Overall, India is the world’s largest buyer of arms: the country purchases about 11% of all traded weapons world wide, in line with a latest report by the Stockholm International Peace Research Institute (SIPRI).
“For India, it is sort of crucial to balance its relationship with the West – the US and Europe – by which it has invested rather a lot in recent times,” Dr. Garima Mohan, a fellow within the Asia program of the German Marshall Fund, told Euronews.
“Its partnership with Russia is at this point a really one-note relationship focused largely on military and defence equipment for which India is critically depending on Russia, due to this fact it cannot afford to completely alienate the country. It is a difficult balancing act for the Indian government.”
India’s noncommittal position on the war should not be seen as “antagonistic” or “opposed” to the Western united front, Mohan said, noting the Modi government has provided humanitarian aid to Ukraine via Poland.
But in a move set to further exacerbate the West’s frustration, Indian firms have begun to ramp up purchases of Russian oil after Moscow offered a reduction of $35 per barrel.

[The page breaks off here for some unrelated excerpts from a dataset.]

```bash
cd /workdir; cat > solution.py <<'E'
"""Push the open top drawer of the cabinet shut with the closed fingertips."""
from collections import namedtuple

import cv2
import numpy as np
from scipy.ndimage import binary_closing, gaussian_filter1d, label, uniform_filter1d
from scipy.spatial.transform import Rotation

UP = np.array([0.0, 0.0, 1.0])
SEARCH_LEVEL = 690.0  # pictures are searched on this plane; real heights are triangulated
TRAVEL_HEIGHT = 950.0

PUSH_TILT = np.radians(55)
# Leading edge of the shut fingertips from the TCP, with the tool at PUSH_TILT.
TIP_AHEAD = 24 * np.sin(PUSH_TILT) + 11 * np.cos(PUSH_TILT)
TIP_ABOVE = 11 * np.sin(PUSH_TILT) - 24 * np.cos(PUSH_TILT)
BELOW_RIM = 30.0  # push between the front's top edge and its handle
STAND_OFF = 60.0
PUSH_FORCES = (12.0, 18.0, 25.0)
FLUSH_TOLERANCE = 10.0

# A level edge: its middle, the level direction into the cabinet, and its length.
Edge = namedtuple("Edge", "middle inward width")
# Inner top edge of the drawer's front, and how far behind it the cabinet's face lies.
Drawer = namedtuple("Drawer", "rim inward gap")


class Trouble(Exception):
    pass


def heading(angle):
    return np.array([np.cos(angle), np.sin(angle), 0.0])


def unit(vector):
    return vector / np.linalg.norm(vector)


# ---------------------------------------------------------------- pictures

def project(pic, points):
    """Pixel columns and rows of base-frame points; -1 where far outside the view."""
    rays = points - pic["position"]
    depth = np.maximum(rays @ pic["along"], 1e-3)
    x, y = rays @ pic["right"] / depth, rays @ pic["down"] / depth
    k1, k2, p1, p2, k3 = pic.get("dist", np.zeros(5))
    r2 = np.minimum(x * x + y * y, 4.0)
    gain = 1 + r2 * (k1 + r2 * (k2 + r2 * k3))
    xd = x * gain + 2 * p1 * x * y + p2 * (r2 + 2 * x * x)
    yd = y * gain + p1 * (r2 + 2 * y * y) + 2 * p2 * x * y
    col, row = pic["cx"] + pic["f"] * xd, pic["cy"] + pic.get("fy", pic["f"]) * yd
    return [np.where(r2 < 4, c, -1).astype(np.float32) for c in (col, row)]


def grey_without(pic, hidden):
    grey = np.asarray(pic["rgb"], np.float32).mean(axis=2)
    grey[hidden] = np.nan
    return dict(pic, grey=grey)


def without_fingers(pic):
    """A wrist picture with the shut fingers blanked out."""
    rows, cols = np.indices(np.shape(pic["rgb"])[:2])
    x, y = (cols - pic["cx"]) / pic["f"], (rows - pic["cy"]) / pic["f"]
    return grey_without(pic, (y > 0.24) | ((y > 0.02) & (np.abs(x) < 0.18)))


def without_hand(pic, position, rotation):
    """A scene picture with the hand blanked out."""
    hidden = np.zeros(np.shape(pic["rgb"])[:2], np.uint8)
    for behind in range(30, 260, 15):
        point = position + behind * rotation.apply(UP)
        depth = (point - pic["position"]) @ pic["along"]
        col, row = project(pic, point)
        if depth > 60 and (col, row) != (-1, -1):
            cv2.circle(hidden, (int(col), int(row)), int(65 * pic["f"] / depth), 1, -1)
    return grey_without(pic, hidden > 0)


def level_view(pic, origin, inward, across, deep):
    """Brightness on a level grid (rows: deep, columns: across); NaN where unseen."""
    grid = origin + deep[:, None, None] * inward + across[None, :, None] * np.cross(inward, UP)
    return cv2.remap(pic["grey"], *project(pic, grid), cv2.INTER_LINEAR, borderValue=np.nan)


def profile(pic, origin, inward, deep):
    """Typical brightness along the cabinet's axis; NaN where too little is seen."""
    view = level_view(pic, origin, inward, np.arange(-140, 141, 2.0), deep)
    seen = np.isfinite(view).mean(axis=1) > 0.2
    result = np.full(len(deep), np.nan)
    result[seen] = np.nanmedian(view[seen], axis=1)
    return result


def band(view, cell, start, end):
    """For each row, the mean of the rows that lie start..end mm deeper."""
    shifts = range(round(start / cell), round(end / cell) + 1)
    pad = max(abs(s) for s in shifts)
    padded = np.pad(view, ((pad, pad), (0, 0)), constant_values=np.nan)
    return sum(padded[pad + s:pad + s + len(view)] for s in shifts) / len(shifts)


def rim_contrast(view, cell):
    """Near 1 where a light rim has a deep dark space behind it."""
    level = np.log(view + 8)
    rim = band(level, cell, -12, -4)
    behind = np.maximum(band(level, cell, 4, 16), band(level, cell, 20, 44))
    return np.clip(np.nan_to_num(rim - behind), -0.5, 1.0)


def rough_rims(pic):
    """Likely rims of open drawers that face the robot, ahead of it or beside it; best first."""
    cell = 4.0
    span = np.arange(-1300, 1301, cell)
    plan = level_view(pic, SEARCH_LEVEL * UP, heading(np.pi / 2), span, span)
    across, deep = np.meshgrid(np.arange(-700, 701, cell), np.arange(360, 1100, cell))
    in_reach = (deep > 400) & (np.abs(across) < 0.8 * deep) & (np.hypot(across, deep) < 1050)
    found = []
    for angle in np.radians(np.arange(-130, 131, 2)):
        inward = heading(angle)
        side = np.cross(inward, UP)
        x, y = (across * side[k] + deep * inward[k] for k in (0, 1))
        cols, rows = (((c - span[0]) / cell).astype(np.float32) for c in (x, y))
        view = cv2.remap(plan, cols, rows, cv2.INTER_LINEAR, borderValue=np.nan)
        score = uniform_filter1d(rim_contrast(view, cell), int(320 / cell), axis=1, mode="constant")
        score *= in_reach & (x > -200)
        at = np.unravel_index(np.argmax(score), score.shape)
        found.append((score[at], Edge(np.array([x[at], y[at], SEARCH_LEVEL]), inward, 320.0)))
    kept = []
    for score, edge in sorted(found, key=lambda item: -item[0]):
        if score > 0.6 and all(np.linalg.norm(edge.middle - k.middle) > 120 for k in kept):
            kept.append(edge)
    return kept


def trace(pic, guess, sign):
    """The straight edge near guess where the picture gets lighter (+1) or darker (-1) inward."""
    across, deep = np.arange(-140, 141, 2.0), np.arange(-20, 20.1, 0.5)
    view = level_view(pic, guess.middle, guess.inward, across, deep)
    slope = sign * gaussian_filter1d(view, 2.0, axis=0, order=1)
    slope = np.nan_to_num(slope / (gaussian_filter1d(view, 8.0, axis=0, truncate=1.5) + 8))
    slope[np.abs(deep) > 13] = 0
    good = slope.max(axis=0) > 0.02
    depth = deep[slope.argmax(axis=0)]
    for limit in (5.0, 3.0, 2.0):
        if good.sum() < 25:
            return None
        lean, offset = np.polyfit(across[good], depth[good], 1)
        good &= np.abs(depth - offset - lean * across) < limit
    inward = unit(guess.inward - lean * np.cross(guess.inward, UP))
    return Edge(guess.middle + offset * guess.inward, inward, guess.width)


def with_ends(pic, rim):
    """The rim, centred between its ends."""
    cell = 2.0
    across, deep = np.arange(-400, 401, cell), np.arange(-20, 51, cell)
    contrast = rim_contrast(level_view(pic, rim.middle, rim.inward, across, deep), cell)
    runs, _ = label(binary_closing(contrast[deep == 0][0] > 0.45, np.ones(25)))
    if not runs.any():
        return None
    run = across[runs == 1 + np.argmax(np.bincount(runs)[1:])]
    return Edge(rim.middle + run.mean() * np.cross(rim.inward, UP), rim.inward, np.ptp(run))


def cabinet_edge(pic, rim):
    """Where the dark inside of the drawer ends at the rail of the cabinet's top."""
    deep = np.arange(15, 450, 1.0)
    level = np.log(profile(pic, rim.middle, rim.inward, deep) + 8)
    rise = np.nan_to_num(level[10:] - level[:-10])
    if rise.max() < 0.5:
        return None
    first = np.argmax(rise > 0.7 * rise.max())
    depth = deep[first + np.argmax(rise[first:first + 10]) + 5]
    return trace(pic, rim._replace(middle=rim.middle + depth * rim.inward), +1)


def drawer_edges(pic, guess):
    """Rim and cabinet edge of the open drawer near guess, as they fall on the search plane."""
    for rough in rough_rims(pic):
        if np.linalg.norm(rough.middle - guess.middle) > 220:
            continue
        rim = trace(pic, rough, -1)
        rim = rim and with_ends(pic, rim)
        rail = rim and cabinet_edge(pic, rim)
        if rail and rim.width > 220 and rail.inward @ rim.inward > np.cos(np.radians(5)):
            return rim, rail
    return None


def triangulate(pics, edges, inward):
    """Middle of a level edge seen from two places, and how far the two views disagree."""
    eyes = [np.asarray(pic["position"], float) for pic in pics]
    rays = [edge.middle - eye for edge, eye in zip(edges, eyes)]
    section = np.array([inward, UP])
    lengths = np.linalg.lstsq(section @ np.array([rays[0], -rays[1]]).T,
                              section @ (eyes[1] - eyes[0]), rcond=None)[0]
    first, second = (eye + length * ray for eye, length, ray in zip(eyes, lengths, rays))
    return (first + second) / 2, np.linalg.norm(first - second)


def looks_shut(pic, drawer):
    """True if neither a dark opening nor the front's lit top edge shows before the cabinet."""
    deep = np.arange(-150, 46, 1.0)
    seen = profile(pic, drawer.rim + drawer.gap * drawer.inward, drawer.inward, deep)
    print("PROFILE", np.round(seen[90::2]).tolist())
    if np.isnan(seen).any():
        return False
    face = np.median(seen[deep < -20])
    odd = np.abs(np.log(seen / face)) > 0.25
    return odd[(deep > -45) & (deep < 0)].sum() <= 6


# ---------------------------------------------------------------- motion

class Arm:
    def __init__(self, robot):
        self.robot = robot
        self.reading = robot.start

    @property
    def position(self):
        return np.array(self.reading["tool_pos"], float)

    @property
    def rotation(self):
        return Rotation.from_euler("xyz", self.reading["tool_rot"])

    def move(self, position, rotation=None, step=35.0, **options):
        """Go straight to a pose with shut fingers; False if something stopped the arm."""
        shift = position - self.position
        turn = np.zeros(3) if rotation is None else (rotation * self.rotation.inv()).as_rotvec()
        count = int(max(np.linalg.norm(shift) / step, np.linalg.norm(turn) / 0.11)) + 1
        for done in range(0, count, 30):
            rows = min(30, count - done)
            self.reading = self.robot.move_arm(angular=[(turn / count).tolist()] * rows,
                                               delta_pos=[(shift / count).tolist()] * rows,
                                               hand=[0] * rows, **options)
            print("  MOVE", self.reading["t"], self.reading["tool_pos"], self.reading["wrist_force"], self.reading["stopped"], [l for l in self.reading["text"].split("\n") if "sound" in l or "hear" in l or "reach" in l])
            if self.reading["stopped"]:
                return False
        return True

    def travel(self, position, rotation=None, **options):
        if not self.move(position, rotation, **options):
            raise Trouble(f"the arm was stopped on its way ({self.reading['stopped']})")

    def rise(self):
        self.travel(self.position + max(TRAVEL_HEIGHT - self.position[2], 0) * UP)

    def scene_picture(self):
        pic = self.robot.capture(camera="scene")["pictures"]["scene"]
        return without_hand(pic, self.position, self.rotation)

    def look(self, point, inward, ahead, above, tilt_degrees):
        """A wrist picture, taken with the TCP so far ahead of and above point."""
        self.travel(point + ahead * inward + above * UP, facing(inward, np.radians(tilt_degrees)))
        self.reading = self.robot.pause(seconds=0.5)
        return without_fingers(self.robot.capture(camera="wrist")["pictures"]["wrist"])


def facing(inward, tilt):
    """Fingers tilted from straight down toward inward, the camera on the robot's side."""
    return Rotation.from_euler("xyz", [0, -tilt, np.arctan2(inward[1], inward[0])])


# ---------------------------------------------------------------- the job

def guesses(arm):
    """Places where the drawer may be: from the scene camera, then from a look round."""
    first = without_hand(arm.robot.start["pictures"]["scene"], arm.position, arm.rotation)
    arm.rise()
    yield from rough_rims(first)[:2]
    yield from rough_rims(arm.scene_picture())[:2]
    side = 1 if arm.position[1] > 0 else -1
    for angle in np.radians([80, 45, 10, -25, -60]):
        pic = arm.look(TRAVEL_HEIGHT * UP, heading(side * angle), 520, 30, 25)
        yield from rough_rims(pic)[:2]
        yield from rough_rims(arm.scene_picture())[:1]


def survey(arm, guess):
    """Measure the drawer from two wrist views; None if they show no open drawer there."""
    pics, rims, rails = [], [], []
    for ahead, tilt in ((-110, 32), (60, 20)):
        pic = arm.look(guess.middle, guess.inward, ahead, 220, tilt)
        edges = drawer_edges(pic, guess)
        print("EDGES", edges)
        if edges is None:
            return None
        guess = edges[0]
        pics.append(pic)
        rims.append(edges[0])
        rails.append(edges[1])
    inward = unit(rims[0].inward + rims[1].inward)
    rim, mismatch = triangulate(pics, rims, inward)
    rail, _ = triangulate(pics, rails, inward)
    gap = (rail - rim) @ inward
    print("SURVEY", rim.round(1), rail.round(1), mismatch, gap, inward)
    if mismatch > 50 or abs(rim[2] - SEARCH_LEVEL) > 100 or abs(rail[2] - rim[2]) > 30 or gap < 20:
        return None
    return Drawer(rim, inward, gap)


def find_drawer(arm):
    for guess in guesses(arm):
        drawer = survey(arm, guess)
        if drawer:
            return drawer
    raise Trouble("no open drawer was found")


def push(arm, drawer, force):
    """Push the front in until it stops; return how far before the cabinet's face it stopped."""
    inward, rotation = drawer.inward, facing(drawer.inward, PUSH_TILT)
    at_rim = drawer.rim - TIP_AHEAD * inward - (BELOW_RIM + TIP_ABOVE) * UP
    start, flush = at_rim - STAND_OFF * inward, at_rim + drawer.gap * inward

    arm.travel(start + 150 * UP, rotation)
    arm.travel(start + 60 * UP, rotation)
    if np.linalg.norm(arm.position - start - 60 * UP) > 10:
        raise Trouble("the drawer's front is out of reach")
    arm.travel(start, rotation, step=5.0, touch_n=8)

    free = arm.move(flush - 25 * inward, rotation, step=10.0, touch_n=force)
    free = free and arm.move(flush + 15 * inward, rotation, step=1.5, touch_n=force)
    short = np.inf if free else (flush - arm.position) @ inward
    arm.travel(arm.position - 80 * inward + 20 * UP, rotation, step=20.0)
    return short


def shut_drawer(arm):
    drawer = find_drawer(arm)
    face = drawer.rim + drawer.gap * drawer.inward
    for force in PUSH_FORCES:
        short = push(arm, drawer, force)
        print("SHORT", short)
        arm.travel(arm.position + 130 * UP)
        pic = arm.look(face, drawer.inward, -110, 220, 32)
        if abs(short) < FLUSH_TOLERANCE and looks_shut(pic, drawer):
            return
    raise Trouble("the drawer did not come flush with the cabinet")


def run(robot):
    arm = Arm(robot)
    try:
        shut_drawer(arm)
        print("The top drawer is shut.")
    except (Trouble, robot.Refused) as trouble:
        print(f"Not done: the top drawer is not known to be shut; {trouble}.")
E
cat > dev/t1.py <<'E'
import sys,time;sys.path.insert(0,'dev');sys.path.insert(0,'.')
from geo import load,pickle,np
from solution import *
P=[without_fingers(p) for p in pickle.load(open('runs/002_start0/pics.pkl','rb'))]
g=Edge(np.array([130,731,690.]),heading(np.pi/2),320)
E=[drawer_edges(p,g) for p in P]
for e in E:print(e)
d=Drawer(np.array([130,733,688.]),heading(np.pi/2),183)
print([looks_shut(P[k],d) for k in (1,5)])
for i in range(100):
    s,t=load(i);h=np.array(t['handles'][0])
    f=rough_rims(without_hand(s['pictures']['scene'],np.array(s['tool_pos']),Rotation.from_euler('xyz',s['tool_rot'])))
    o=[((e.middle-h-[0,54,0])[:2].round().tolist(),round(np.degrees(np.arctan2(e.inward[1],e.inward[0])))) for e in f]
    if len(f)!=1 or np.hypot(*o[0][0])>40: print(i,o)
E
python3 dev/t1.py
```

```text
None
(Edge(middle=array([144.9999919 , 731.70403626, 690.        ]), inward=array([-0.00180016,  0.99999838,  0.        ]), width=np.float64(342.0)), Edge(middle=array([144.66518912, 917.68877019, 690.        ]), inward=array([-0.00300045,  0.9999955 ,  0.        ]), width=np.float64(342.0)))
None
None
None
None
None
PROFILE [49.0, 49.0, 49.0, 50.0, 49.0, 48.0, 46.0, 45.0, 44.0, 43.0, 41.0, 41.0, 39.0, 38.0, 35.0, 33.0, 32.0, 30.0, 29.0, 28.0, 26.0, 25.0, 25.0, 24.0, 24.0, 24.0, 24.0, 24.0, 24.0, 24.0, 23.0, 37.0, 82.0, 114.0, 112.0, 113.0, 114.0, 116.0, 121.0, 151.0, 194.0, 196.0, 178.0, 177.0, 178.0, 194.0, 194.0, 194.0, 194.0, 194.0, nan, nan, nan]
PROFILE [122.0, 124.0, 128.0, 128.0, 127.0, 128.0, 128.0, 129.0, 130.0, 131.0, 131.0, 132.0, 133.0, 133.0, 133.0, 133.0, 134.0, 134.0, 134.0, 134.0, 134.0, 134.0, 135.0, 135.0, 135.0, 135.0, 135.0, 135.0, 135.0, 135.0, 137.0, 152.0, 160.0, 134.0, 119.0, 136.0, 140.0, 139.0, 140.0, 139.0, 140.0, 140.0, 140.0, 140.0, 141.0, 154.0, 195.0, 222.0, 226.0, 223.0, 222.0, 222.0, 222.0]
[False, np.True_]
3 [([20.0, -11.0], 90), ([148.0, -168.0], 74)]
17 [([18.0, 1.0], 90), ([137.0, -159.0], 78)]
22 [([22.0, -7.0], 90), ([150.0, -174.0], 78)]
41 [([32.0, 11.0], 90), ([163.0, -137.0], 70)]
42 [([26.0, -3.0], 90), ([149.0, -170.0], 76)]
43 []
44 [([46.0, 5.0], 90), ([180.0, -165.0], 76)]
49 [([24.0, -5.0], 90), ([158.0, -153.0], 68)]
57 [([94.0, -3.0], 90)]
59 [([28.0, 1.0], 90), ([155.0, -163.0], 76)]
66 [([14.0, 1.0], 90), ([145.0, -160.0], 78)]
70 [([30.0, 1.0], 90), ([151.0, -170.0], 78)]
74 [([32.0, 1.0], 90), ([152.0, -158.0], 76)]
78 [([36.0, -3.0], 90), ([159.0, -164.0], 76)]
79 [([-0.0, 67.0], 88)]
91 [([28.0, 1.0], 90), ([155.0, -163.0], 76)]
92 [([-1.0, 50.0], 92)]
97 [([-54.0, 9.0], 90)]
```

In line with an estimation released by Reuters, India has bought no less than 40 million barrels because the start of the Ukraine war – greater than twice as much because it bought in the entire of 2021.
The country “is attempting to preserve whatever remnants of leverage Recent Delhi has with Moscow, with the complete understanding that the China-Russia relationship is changing,” Mohan said.
“India also desires to play the role of a responsible actor globally. So it is going to be mindful of the relation and the trading it does with Russia and, after all, the impact of sanctions.”